Chokoeva Anastasiya Atanasova, Wollina Uwe, Lotti Torello, Maximov Georgi Konstantinov, Lozev Ilia, Tchernev Georgi
"Onkoderma"- Policlinic for Dermatology and Dermatologic Surgery, Sofia, Bulgaria.
Städtisches Klinikum Dresden - Department of Dermatology and Allergology, Dresden, Sachsen, Germany.
Open Access Maced J Med Sci. 2018 Jan 13;6(1):110-111. doi: 10.3889/oamjms.2018.007. eCollection 2018 Jan 25.
Condyloma acuminata represents an epidermal manifestation, associated with the epidermotropic human papillomavirus (HPV). They have been reported as the most common sexually transmitted disease, with prevalence exceeding 50%, increased up to 4 times, within the last two decades, as the most common side of affection are the penis, vulva, vagina, cervix, perineum, and perianal area, with increased prevalence in young, sexually active individuals. Increased attention should be focused on lesions, caused by types, with moderate (33, 35, 39, 40, 43, 45, 51-56, 58) or high risk potential (types 16, 18) for malignant transformation, leading to further development of cancers of anus, vagina, vulva and penis, as well as cancers of the head and neck.
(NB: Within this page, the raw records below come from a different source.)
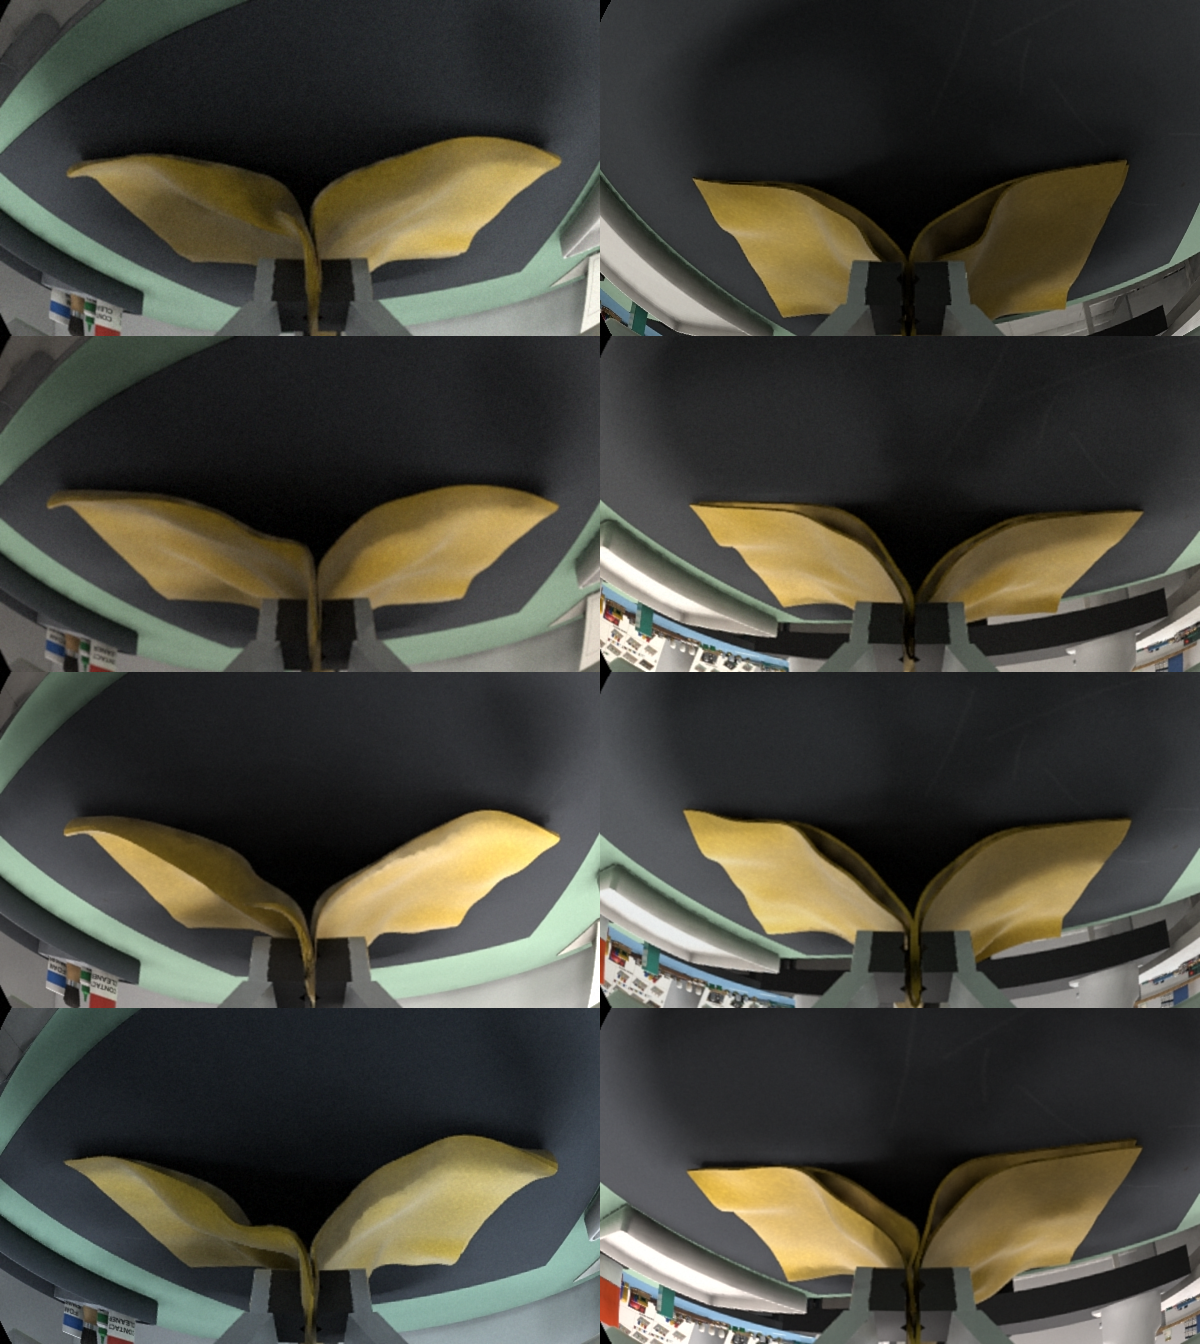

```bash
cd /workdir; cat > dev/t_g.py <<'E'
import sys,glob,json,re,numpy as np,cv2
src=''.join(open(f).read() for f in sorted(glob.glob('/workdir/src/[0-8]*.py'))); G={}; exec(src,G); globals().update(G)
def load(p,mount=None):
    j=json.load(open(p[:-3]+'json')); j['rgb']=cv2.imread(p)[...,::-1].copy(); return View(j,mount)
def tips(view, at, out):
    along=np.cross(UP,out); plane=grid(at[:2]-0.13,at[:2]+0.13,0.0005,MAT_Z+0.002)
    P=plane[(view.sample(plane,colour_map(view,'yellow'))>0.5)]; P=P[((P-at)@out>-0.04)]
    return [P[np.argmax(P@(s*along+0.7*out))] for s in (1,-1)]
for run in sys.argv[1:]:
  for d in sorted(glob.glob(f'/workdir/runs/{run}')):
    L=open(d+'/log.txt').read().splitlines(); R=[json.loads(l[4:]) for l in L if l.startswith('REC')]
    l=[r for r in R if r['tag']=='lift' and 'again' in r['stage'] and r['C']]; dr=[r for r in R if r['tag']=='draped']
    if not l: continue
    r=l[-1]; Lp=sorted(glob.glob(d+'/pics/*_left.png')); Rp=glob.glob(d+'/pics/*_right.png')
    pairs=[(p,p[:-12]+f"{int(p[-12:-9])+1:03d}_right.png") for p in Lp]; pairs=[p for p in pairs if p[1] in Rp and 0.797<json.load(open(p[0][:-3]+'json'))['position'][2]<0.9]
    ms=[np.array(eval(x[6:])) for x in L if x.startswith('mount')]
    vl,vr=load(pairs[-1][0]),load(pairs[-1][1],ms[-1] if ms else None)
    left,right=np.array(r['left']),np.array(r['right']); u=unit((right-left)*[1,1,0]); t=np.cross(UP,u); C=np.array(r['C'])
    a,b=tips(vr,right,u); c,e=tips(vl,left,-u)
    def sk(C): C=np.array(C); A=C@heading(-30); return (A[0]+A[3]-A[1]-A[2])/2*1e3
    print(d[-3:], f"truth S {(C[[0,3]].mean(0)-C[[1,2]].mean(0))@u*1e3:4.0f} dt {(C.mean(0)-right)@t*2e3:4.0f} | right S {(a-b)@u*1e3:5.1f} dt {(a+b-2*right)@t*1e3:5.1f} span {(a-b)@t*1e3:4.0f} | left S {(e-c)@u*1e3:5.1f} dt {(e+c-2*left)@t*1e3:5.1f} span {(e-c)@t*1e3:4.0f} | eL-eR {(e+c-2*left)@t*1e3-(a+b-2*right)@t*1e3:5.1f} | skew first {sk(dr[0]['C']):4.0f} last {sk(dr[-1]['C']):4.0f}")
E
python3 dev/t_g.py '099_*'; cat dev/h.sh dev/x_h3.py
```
A provident of coexistence of many of these types in the same patient could be seen in approximately 10-15% of patients, as the lack of adequate information on the oncogenic potential of many other types complicated the treatment and the further outcome. Although the variety of treatment options, genital condylomata acuminata still show high recurrent rate to destructive topical regiments, because of the activation of the viruses at some point, which emphasise the importance of virus- eradication, instead only of the topical destruction of the lesions. Despite decreasing the recurrent rate, the most important goal of immunisation is the reduction of the incidence of HPV-associated squamous cell carcinomas using either the quadrivalent (Silgard/Gardasil) or the bivalent (Cervarix) HPV (human papillomavirus) vaccine. We present a patient with periurethral condylomata acuminate, who refused performing of a biopsy for determining the virus type, as we want to emphasize the importance of the virus - treatment in all cases of genital warts, instead only of topical destruction of the lesions, not only because of the recurrence incidence rate, but also because of the well - known oncogenic potential of some HPV - types, as well as the unknown potential of various underestimated types, in contrast.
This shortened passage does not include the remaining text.